Dan benar saja. Karena teriakan Laila, membuat Fattah semakin semangat. Ia menimba lebih cepat dan memenuhi semua gentong dengan air.

"Sudah, ayo mandi!" ajak Maisaroh pada Laila. Masih terasa sakit di dadanya, Maisaroh mengajak Laila mandi.

Maisaroh masuk dan menutup pintu kamar mandi atau sumur. Sementara Fattah kembali ke depan. Ia harus mengambilkan handuk untuk Laila dan Maisaroh.

"Laila, jangan main air! Ayo buka bajumu!" perintah Maisaroh. Ia membuka kerudungnya. Namun ia tidak membuka pakaiannya. Ia hanya membuka celana dalamnya. Karena Maisaroh memakai pakaian longgar yang tidak memperlihatkan lekuk tubuhnya.

Laila dan Maisaroh mandi bersama di sumur itu. Sementara Fattah membawakan handuk dua besar untuk Maisaroh. Dan satu handuk kecil untuk Laila.

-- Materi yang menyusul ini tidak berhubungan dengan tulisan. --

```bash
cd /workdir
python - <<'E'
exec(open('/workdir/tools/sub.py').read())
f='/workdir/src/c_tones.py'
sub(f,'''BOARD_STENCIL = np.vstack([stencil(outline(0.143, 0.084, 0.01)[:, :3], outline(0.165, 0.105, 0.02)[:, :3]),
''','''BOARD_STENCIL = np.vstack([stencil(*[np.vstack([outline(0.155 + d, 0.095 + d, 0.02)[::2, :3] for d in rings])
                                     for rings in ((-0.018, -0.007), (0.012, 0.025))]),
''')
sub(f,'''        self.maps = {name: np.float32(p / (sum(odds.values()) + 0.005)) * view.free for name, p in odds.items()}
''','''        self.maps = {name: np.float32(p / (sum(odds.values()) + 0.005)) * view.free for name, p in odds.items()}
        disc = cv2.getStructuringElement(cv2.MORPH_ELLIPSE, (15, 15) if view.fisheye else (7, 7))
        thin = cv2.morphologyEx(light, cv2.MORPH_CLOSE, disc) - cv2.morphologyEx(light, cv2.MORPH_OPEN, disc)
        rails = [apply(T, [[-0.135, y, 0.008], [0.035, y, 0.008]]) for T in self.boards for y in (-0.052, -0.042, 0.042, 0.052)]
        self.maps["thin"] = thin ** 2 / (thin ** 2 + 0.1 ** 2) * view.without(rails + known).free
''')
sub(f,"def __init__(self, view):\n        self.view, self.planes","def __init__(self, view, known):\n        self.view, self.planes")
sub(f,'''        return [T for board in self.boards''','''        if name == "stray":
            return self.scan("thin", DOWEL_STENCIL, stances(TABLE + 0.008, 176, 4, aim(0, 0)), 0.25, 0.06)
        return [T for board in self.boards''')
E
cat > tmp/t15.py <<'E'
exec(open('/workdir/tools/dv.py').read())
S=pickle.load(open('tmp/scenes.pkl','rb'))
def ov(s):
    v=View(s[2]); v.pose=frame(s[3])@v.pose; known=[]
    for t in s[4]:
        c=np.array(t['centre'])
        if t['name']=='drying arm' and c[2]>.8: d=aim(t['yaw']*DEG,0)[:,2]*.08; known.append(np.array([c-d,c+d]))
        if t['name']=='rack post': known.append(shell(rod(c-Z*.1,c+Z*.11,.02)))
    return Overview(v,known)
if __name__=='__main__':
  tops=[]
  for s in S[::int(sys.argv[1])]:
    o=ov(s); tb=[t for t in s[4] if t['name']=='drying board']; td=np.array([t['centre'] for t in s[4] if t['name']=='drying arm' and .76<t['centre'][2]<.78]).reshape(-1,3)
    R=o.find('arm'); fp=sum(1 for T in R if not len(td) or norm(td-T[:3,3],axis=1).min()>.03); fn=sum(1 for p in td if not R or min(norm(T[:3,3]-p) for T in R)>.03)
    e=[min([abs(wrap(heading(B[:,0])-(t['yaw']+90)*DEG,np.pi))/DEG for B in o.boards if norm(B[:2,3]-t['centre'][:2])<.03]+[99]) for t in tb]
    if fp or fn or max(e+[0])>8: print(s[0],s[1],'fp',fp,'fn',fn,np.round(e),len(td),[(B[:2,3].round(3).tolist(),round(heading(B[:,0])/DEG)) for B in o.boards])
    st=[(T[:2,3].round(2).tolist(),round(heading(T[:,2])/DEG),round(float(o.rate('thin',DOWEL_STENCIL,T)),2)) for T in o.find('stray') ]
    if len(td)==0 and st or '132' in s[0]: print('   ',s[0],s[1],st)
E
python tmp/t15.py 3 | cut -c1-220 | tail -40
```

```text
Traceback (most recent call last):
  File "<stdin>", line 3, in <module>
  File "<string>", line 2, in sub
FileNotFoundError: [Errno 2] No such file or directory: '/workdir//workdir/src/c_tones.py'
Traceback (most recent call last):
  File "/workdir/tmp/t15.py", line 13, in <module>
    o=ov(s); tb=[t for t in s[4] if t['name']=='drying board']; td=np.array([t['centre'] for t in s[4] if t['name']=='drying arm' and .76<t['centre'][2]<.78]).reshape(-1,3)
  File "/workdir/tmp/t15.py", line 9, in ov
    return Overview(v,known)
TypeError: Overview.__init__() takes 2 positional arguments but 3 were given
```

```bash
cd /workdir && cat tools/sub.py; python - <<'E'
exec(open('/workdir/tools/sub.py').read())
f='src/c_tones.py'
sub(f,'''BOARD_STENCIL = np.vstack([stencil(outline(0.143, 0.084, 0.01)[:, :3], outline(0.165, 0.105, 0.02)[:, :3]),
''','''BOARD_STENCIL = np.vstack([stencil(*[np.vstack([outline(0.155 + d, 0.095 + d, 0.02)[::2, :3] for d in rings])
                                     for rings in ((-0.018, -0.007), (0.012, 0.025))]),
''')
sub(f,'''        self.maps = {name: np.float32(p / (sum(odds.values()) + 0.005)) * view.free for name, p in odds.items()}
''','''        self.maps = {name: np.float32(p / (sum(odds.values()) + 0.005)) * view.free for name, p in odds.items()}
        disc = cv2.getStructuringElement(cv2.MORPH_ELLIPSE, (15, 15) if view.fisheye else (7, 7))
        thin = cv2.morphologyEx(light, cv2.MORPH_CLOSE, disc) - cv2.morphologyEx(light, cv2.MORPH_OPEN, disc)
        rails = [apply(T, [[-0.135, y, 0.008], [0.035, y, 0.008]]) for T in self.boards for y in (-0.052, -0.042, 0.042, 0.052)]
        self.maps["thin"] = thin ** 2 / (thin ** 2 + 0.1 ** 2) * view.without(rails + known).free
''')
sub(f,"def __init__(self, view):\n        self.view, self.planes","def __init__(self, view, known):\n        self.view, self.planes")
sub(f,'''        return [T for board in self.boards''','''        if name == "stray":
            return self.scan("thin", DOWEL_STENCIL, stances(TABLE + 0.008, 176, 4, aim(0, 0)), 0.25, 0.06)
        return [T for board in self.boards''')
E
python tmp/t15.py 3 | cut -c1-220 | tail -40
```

"Asik ... ayo Abi ikutan mandi," ajak Laila.

"Tidak, Nduk. Kamu sama ummi duluan. Nanti abi," balas Fattah. Ia melihat Maisaroh sedang mengguyur tubuhnya dengan air. Juga melihat Laila yang dengan polosnya menyiram air ke kepalanya. Membasahi rambut panjangnya. Seketika senyuman terlukis di bibir Fattah.

"Apa, Abi?" tanya Maisaroh yang melihat gelagat Fattah yang memandangnya penuh arti. "Ayo Abi mau ngapain? Ada Laila, lho," goda Maisaroh. Ia tahu apa yang ada di pikiran suaminya. Namun ia harus menahannya sampai nanti.

"Iya, Ummi. Abi yang sabar. Abi keluar dulu, Ummi. Ayo Laila, mandinya yang bersih," ungkap Fattah, meninggalkan Laila dan Maisaroh.

"Iya, Abi." Laila tersenyum dan memakai sabun mandi.